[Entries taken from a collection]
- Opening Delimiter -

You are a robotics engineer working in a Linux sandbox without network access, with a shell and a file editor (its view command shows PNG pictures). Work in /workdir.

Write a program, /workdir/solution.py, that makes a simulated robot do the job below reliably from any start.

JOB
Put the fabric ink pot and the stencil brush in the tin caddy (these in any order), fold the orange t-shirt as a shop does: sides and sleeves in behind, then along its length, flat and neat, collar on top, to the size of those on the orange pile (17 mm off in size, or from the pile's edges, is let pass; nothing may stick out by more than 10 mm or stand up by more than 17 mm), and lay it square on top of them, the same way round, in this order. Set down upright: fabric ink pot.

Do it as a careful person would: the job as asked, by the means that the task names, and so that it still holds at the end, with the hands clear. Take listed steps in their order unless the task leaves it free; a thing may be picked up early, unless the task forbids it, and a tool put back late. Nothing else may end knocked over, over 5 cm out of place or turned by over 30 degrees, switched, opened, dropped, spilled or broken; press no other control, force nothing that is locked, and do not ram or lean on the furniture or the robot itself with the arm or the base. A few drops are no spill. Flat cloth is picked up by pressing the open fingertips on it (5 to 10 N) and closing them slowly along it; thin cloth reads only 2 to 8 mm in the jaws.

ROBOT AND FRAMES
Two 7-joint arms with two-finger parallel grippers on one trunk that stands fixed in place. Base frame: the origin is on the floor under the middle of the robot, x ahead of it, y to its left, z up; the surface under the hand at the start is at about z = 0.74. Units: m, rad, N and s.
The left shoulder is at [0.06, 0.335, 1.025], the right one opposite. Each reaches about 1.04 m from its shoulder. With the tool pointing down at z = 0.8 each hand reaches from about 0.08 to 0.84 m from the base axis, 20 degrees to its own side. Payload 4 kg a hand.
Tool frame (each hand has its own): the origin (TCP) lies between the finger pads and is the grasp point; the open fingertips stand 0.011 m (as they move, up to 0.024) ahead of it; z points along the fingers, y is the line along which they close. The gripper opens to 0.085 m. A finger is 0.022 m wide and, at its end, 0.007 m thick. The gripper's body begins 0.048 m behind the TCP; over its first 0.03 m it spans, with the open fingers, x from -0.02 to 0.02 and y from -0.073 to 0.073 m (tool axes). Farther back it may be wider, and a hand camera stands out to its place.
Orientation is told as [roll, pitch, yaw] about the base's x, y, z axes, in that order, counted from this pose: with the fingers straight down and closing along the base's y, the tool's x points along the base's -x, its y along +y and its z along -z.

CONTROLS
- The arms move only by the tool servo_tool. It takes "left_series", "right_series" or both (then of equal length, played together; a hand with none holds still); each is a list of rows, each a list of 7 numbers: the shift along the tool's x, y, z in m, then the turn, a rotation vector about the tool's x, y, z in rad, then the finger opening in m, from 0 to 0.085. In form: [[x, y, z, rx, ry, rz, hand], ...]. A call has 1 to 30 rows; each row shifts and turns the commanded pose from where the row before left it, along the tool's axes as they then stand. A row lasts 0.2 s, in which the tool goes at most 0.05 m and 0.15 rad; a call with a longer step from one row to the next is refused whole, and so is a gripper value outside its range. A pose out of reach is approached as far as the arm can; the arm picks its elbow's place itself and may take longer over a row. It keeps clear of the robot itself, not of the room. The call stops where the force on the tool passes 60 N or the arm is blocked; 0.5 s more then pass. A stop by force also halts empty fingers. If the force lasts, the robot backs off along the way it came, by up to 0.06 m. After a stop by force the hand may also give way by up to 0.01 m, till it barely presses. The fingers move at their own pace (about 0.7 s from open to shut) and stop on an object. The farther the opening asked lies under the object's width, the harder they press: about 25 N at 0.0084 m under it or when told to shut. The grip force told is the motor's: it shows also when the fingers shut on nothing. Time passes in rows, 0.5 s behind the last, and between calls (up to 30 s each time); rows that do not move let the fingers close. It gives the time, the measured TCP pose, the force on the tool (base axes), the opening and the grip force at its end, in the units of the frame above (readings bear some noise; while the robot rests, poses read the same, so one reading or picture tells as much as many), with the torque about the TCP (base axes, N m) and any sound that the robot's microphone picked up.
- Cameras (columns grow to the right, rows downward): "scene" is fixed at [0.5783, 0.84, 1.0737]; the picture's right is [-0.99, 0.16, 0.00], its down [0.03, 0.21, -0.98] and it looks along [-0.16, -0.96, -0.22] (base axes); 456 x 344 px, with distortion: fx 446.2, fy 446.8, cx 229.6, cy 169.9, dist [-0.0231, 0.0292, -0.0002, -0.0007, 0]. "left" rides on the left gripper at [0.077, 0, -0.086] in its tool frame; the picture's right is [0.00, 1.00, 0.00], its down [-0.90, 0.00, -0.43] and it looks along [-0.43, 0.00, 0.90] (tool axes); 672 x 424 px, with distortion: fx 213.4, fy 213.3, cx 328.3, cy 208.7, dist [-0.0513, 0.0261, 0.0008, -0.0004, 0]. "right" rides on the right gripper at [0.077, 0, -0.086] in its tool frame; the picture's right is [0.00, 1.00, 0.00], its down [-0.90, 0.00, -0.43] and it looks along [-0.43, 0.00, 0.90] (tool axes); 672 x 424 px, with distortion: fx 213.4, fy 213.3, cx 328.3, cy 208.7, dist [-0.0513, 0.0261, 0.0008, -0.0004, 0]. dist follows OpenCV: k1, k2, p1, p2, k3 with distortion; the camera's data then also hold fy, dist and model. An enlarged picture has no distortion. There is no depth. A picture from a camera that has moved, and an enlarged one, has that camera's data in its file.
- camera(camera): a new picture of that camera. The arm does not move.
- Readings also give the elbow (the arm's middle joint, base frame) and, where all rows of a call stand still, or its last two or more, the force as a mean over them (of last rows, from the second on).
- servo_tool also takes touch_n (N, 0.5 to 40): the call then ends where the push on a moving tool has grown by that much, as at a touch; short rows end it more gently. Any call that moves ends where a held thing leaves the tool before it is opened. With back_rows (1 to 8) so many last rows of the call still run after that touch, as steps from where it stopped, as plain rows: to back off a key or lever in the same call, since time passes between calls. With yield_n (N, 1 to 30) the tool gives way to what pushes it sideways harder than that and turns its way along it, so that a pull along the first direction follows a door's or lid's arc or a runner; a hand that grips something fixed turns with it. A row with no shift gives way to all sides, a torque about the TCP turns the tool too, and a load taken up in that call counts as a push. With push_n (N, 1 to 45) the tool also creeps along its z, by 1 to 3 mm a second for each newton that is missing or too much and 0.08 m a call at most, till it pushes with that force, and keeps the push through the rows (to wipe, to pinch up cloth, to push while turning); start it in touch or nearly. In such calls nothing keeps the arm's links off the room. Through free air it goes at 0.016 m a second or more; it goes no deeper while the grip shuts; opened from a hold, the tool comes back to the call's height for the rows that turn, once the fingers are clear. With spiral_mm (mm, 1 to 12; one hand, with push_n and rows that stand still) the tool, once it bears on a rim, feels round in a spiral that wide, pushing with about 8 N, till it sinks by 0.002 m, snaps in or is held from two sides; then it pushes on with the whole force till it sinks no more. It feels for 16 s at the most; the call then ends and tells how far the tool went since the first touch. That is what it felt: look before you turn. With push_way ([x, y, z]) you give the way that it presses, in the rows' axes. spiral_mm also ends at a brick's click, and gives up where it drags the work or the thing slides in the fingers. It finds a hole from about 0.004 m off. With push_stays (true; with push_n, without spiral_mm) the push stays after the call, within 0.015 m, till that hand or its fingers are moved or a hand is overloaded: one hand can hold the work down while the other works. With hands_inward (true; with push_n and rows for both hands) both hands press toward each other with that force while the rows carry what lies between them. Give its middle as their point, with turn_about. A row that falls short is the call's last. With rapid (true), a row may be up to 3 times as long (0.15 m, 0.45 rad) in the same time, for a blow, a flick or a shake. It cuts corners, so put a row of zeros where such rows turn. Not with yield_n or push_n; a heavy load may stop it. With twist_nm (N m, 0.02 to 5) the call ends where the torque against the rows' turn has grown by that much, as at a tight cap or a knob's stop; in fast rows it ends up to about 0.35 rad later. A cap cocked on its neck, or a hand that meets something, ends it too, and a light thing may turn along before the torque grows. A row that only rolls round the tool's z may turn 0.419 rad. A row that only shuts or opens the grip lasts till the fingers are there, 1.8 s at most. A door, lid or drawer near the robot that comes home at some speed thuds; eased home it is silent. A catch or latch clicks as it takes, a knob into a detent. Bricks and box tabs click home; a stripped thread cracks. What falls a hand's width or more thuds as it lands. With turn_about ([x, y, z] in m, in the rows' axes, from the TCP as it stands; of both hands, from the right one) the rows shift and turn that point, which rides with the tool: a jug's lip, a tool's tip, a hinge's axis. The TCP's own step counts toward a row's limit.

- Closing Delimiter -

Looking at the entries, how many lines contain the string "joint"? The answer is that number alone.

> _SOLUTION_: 2